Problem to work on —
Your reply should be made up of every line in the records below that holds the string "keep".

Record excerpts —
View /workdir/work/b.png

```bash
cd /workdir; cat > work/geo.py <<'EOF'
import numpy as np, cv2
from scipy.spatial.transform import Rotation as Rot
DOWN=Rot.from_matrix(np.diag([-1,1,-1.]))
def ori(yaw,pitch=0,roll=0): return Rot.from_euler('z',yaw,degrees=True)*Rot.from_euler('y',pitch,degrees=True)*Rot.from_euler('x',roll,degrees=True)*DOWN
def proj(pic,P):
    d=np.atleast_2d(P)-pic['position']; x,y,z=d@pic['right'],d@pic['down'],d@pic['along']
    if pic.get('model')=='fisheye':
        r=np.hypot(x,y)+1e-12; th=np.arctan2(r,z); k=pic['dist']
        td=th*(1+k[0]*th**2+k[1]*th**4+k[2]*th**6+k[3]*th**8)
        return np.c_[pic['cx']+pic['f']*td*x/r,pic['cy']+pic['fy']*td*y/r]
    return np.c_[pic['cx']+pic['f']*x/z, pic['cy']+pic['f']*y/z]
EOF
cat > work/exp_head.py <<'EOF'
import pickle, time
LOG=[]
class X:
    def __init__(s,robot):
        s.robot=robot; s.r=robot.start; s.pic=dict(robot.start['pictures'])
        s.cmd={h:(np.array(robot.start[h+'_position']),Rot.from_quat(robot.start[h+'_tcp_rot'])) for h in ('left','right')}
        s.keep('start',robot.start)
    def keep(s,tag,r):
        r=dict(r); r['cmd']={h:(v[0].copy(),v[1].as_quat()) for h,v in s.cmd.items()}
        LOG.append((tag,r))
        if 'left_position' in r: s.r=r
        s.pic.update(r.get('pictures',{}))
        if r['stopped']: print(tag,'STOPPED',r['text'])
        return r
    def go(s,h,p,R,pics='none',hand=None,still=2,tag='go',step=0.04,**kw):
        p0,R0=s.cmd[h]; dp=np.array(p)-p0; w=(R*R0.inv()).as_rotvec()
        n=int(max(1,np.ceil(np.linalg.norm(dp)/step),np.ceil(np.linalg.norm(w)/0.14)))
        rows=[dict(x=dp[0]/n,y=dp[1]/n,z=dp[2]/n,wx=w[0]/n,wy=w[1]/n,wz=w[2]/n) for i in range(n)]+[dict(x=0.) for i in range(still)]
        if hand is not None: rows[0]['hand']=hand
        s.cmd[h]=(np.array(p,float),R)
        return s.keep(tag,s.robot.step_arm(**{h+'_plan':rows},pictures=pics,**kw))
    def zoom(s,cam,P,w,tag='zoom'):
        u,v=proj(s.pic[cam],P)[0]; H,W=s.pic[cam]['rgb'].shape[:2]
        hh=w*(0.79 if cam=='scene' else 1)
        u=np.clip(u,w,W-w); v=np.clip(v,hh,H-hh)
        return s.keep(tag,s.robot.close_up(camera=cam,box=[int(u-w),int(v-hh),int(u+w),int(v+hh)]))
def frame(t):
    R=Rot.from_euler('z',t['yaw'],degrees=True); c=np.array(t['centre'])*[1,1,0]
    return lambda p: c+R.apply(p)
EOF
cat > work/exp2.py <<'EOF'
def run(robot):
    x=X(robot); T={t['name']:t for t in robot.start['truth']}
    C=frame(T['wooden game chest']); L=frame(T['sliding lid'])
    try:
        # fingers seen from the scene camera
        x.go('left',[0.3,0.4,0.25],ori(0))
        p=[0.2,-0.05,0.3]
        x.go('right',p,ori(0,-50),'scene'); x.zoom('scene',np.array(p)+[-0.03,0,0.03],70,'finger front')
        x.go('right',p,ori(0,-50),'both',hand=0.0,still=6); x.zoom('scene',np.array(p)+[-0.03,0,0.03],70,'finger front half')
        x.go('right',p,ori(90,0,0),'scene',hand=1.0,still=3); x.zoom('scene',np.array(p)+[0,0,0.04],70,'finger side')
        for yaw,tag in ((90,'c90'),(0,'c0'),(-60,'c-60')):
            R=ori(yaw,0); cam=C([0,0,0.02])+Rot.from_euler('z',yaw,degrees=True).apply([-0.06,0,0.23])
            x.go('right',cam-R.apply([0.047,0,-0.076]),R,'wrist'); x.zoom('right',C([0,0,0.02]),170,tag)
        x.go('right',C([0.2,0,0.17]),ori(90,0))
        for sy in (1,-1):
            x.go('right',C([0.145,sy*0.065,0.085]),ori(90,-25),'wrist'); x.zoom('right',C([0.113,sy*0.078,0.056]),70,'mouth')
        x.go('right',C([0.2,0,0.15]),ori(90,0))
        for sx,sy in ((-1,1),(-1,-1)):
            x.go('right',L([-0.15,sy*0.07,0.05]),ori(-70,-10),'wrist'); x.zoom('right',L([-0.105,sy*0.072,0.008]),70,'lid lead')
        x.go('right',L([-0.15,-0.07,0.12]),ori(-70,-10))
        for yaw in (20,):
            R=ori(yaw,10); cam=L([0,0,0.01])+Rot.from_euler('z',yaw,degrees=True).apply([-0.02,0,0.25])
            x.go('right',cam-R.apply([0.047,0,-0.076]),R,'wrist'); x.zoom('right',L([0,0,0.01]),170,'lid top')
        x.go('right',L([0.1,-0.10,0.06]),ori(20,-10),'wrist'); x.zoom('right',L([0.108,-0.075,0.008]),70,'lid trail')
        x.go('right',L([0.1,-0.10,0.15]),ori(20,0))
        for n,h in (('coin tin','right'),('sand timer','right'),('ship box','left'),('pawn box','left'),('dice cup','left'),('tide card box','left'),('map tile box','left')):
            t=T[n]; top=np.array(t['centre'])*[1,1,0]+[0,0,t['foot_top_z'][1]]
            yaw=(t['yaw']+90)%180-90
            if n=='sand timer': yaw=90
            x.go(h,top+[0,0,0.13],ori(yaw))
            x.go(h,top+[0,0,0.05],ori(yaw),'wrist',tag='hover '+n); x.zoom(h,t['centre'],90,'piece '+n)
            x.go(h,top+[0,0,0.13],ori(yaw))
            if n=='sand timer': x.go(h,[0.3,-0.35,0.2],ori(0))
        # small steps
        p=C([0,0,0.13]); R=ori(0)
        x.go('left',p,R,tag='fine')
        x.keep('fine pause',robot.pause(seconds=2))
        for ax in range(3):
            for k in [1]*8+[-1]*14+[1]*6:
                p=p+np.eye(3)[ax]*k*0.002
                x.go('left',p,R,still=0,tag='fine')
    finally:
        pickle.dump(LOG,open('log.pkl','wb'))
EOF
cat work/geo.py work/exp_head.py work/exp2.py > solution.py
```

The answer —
        s.keep('start',robot.start)
    def keep(s,tag,r):
        return s.keep(tag,s.robot.step_arm(**{h+'_plan':rows},pictures=pics,**kw))
        return s.keep(tag,s.robot.close_up(camera=cam,box=[int(u-w),int(v-hh),int(u+w),int(v+hh)]))
        x.keep('fine pause',robot.pause(seconds=2))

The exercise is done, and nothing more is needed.